Alza en productos básicos afecta la mesa costeña
En el Atlántico, pocas cosas definen la identidad diaria como un desayuno con bollo de yuca o mazorca, un almuerzo con sopa espesa gracias al plátano o una cena sencilla con tajadas y patacones. Por esta razón, el reciente incremento en los precios de estos tres productos emblemáticos ha encendido las alarmas tanto en plazas de mercado como en hogares de toda la región.
No se trata simplemente de "productos", sino de pilares fundamentales de la dieta tradicional y cultural del Caribe colombiano. La causa inmediata de este fenómeno es la ya conocida crisis invernal en Córdoba, un proveedor clave de estos cultivos, que ha mermado la oferta, deteriorado las calidades y encarecido considerablemente el transporte hacia las zonas de consumo.
El impacto de las lluvias en la cadena de suministro
La emergencia invernal en Córdoba ha inundado extensas zonas de cultivo, incluidas más de 27.000 hectáreas sembradas de yuca, alterando significativamente los procesos de recolección y traslado hacia los centros de distribución.

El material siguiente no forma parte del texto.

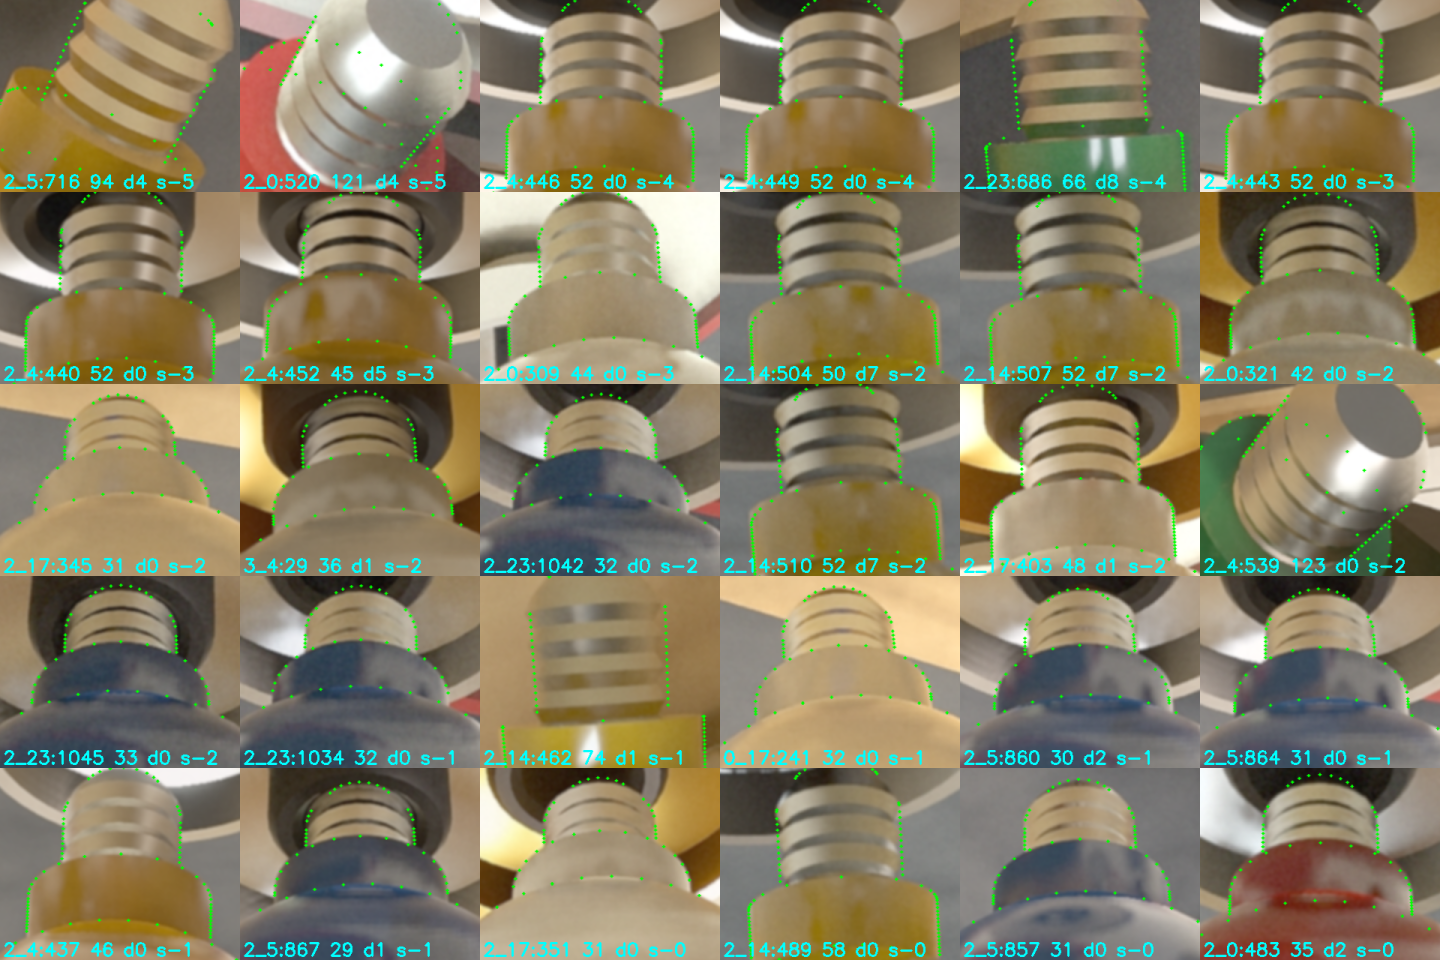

Como consecuencia directa, productos emblemáticos del litoral como el plátano hartón, la yuca y la mazorca criolla han experimentado aumentos sustanciales tanto en precio como en variaciones de calidad.
Según los reportes de la Gran Central de Abastos del Caribe (Granabastos) y registros radiales recientes, en el terreno práctico esto se traduce en yuca "mojada" que llega con menor vida útil a los mercados, plátano con precios que rondan los $1.800 por unidad (superando los $1.600 que los comerciantes consideraban como techo habitual), y mazorca con variaciones asociadas directamente a las condiciones climáticas y las dificultades logísticas.
Resiliencia en el abastecimiento
La noticia positiva para la mesa costeña es que, a pesar de las alzas, no se reporta desabastecimiento generalizado. Granabastos mantiene entre 790 y 1.000 toneladas diarias de estos productos gracias a un entramado logístico que articula suministros desde otras regiones del país. Algunas jornadas han registrado aproximadamente 990 toneladas de ingreso incluso en medio de las condiciones invernales más adversas.
Esta resiliencia en la cadena de suministro es posible gracias a la red de 14 centrales con las que la plaza mayorista articula su abastecimiento, además del "músculo" logístico construido durante 2025, cuando el flujo de productos creció en un significativo 17%.
Contraste en el comportamiento de precios
En marcado contraste con las alzas en productos emblemáticos, otros alimentos como el huevo y el queso han registrado bajas del 13% al 14%, mientras que productos como la lechuga y la mazorca cañera también muestran tendencias a la baja según la gerencia de Granabastos.
Para el bolsillo de los consumidores, esta situación significa que mientras la carne ha subido entre $1.000 y $3.000 en algunos cortes (otra señal del estrés logístico), el huevo vuelve a posicionarse como proteína de relevo, con impacto no solo en términos económicos sino también nutricionales para las familias.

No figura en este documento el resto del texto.